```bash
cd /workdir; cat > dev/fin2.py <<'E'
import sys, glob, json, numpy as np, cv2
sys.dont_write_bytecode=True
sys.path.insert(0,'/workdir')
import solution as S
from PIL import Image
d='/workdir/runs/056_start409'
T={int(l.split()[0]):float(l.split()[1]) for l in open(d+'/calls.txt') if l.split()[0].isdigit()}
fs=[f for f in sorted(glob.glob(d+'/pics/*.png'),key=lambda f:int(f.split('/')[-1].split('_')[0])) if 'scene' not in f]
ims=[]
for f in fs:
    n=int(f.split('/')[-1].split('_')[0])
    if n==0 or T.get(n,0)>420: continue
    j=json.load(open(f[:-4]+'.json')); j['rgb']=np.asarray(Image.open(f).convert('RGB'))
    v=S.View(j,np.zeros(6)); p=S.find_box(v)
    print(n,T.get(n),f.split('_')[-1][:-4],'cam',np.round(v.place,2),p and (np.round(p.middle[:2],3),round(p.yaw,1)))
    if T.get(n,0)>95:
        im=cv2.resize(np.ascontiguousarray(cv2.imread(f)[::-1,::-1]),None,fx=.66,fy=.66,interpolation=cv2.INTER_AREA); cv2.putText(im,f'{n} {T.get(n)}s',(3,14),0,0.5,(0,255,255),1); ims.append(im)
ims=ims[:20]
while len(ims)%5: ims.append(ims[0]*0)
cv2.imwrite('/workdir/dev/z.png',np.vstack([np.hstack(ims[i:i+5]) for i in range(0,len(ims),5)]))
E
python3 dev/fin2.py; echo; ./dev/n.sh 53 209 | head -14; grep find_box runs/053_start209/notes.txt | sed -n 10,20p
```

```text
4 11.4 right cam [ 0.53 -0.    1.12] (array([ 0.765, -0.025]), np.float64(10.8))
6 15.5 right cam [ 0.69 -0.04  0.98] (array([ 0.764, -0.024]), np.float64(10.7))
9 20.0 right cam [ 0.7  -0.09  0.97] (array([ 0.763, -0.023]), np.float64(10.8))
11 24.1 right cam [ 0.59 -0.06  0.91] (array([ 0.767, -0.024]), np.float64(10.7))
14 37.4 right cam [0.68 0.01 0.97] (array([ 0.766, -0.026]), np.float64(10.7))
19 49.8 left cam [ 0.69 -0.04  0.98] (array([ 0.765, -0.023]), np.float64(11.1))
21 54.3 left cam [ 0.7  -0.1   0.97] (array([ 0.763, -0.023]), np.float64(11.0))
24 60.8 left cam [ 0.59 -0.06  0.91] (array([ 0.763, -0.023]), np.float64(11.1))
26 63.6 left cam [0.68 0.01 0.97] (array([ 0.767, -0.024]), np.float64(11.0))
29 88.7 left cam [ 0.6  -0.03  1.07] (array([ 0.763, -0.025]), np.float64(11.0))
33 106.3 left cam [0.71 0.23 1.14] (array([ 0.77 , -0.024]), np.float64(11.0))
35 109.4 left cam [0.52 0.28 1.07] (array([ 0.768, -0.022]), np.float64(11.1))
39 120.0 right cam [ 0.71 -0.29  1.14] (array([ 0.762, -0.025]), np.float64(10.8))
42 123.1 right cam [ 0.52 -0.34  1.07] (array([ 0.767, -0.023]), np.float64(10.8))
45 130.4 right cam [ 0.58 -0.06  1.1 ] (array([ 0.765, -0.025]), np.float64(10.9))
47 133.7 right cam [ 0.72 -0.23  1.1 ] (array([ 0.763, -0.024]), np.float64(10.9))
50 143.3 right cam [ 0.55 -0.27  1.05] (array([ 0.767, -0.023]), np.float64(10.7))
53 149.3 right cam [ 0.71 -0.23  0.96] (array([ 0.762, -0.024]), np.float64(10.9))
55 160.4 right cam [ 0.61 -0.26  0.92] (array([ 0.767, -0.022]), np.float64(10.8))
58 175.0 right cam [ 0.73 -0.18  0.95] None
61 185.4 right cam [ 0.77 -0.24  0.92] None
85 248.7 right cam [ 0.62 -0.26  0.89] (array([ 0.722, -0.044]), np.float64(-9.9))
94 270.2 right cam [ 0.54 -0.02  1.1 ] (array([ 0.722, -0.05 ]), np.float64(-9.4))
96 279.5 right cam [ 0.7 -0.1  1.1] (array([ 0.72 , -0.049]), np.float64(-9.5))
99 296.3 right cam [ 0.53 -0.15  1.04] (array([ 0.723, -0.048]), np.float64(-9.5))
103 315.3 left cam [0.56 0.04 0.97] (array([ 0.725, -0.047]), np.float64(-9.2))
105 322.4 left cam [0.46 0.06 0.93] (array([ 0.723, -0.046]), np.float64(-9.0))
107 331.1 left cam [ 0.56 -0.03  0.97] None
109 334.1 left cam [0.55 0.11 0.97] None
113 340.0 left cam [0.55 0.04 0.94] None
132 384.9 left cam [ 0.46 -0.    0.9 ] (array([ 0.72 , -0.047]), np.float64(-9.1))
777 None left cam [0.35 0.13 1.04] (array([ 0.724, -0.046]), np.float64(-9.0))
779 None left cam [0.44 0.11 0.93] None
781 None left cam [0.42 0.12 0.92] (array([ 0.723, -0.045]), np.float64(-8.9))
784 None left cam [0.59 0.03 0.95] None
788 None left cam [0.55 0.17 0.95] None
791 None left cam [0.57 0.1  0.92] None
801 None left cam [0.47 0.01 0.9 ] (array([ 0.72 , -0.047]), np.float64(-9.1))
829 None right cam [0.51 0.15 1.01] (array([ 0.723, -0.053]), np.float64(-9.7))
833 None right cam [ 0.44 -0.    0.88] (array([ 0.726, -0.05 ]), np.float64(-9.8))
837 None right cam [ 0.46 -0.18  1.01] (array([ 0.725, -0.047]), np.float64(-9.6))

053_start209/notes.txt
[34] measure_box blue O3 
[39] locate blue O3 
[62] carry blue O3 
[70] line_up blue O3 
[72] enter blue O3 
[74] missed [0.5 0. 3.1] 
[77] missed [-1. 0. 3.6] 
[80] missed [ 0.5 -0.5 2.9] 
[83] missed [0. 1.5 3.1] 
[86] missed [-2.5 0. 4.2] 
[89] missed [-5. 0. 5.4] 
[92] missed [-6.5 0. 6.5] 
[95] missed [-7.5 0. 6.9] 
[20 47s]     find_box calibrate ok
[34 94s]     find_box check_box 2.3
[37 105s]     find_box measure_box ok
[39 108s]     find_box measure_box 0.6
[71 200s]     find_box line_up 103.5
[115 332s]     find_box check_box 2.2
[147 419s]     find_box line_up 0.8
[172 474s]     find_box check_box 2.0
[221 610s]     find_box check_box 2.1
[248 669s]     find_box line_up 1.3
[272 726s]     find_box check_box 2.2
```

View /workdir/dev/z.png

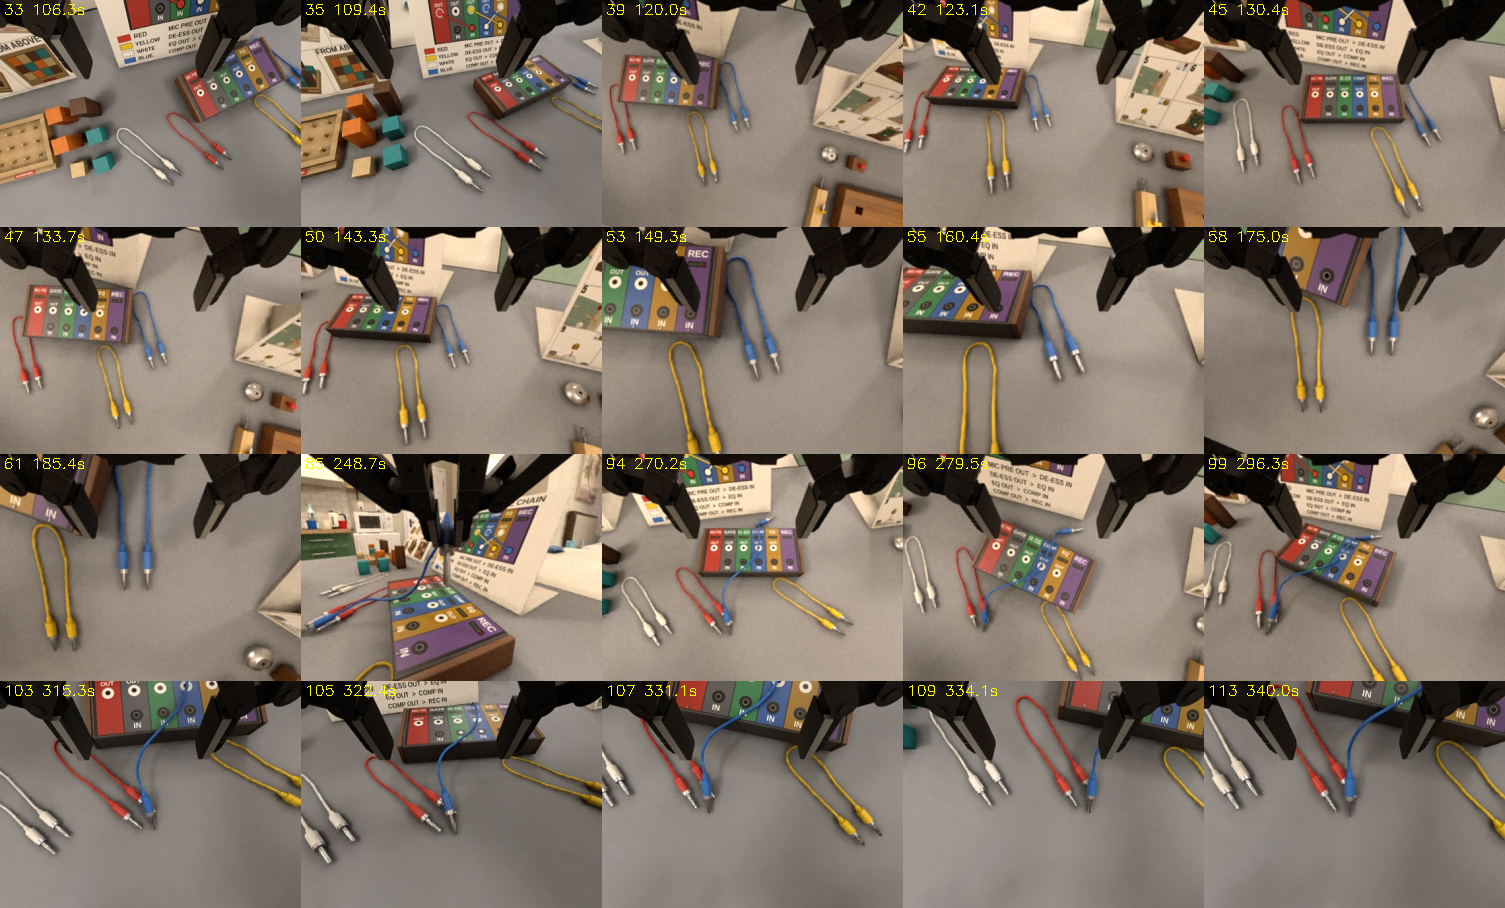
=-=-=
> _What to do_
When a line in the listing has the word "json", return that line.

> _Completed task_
import sys, glob, json, numpy as np, cv2
    j=json.load(open(f[:-4]+'.json')); j['rgb']=np.asarray(Image.open(f).convert('RGB'))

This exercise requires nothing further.